Em nota, a Urbs diz que a definição dessa taxa para limitar o lucro das concessionárias partiu da tendência nacional para licitações de transportes. "Foram feitos estudos considerando todas as licitações e concessões nacionais para avaliar a rentabilidade justa. O edital define a taxa máxima de 8,95%, a mesma de Belo Horizonte".
Aceitável
Os economistas e especialistas no setor de transporte consideram como "aceitável" a Taxa Interna de Retorno estipulada pela Urbs. O pós-doutor em Economia e presidente da Estação Business School, Judas Tadeu Mendes, disse que a rentabilidade do edital é até um pouco menor do que o investimento em títulos do governo no longo prazo. "Não vejo exagero. Se consideramos a Selic com valor médio de 7% (hoje está 8,75% ao ano) é possível dobrar os R$ 252 milhões (valor da outorga)".

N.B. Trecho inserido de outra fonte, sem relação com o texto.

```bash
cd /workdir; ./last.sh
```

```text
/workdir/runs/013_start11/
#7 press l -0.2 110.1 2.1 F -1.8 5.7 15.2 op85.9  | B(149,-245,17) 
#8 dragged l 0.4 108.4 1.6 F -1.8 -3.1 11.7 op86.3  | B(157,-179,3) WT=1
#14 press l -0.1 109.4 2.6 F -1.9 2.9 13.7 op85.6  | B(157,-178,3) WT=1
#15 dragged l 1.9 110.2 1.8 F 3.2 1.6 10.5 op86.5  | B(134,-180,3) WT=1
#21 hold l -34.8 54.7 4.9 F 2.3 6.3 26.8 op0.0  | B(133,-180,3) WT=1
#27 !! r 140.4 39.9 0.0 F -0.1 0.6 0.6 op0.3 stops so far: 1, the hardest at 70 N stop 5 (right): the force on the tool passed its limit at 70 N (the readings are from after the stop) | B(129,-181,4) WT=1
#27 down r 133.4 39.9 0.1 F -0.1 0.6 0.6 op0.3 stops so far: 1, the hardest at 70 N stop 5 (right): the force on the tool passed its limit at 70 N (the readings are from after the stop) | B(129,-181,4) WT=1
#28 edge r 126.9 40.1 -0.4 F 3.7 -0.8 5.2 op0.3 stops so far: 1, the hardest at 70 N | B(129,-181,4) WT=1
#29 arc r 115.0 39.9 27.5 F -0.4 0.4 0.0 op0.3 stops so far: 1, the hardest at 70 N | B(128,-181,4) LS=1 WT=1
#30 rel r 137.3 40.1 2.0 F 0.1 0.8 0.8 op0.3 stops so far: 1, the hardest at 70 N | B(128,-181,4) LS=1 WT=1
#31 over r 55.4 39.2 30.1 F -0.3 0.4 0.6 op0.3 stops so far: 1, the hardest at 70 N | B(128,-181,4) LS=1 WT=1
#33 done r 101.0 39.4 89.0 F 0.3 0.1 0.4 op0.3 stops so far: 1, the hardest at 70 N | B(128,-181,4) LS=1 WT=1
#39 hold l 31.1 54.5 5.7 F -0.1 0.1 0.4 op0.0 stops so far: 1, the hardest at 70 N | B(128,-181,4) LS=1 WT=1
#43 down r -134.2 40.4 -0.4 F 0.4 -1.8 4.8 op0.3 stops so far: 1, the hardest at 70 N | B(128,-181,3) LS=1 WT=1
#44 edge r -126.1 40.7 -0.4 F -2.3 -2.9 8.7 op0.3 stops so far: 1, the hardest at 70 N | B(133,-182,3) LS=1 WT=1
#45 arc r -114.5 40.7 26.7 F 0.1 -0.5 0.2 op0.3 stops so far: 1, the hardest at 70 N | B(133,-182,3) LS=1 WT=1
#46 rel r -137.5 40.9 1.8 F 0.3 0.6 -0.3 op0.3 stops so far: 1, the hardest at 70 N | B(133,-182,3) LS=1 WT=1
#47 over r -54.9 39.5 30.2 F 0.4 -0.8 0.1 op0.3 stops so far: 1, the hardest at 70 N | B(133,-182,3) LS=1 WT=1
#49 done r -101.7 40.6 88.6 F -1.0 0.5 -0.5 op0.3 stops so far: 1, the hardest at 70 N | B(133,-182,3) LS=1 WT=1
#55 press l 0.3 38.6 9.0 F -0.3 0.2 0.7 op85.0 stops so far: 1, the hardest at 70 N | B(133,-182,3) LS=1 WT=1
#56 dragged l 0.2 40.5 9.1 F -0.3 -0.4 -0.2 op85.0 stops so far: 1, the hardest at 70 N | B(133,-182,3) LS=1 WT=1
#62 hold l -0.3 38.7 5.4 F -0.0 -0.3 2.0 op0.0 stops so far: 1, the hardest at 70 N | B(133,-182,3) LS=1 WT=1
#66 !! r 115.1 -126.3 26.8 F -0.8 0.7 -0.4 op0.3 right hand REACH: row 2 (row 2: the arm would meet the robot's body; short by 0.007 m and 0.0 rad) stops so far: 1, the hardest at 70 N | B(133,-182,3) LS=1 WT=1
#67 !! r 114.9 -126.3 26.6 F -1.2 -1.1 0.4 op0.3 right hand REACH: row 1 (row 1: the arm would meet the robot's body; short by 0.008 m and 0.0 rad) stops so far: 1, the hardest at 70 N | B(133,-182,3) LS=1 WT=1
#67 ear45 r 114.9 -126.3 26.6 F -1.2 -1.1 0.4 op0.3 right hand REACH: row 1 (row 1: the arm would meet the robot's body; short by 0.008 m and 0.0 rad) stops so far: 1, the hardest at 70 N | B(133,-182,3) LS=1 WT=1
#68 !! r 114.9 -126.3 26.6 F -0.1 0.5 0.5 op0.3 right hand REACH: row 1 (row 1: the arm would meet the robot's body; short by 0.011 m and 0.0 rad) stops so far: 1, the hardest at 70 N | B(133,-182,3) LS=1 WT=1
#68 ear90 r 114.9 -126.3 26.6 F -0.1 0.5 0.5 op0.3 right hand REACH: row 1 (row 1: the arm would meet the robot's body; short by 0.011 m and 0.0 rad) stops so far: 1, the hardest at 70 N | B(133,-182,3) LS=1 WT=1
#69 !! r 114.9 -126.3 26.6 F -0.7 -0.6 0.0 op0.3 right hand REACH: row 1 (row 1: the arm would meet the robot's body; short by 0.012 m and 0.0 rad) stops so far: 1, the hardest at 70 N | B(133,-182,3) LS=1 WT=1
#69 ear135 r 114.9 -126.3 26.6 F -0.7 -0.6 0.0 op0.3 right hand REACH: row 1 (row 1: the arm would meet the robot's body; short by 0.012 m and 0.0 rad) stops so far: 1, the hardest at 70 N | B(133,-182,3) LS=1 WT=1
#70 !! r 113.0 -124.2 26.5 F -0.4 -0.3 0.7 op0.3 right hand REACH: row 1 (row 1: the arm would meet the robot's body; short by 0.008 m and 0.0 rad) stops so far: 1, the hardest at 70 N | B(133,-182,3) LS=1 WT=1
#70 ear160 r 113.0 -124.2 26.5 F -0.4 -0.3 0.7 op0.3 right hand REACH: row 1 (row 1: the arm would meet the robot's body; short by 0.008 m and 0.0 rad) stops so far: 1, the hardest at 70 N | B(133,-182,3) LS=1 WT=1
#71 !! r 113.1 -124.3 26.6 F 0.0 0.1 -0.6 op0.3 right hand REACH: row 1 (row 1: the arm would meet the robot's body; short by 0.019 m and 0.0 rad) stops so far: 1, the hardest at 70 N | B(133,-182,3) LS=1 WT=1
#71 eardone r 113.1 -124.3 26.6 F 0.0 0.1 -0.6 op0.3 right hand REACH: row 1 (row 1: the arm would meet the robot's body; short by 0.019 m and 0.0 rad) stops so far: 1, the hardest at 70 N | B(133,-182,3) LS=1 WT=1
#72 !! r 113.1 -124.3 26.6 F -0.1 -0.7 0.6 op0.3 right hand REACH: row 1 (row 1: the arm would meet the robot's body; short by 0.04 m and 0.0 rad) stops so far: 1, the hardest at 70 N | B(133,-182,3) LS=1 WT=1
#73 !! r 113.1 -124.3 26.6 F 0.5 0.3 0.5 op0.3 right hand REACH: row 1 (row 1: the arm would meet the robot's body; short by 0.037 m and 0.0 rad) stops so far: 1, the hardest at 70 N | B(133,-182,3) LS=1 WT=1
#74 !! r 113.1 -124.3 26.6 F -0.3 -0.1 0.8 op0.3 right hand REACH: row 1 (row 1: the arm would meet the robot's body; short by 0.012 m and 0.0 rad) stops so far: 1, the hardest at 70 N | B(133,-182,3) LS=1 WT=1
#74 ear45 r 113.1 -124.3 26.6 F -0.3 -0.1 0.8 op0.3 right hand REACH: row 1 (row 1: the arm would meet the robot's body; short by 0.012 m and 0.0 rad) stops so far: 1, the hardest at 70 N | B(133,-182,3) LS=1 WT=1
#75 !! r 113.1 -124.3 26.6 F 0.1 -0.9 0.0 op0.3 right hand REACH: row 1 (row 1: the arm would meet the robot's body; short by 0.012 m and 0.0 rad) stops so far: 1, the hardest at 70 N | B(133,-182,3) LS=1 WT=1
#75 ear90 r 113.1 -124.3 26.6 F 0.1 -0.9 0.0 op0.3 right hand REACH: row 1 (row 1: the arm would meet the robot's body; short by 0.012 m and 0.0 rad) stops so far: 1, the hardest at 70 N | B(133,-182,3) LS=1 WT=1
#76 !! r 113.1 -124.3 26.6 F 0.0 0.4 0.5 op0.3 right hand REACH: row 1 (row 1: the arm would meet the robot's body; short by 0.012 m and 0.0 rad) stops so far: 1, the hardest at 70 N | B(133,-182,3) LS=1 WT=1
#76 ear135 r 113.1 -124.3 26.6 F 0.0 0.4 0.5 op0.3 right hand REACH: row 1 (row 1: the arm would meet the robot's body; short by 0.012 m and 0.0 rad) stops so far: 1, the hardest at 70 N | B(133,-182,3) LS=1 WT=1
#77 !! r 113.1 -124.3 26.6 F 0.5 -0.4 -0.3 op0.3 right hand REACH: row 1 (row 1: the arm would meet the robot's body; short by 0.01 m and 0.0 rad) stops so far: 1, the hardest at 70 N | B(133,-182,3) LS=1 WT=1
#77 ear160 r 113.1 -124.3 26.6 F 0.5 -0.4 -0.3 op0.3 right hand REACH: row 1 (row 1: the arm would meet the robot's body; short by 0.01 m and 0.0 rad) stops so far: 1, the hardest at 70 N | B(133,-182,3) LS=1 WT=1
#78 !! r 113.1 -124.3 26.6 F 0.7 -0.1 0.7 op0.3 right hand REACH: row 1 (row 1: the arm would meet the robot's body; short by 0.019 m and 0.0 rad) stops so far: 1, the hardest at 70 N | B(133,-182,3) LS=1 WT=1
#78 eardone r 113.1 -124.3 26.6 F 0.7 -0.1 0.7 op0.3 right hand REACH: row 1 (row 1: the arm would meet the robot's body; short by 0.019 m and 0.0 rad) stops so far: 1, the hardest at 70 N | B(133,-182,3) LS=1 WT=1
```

"É um bom negócio, considerando que a taxa de retorno real de títulos públicos é de 6,5%", disse o professor de Economia da Pontíficia Universidade Católica no Paraná (PUCPR) Breno Lemos. Porém, o vice-presidente do Conselho Regional de Economia no Paraná (Corecon-PR), Eduardo Moreira Garcia, duvida da segurança desta remuneração. "Existe muita dúvida quanto a viabilidade desta taxa a longo prazo."
O presidente do Sindicato das Empresas de Transporte Cargas do Paraná (Setcepar), Fernando Klein Nunes, explicou que a taxa de lucro bruto (sem impostos) no transporte de cargas é, em média de 7%. Por isso ele não considera os 8,95% determinados pela Urbs como um absurdo. Porém, ele faz algumas ressalvas. "Não computamos o custo de garagem (como no edital) na remuneração. Temos um custo administrativo em que isto é diluído em todos os clientes".
O Sindicato das Empresas de Ônibus de Curitiba e Região Metropolitana (Setransp) foi procurado, mas ninguém da diretoria quis se pronunciar sobre o edital ou sobre a rentabilidade das atuais empresas.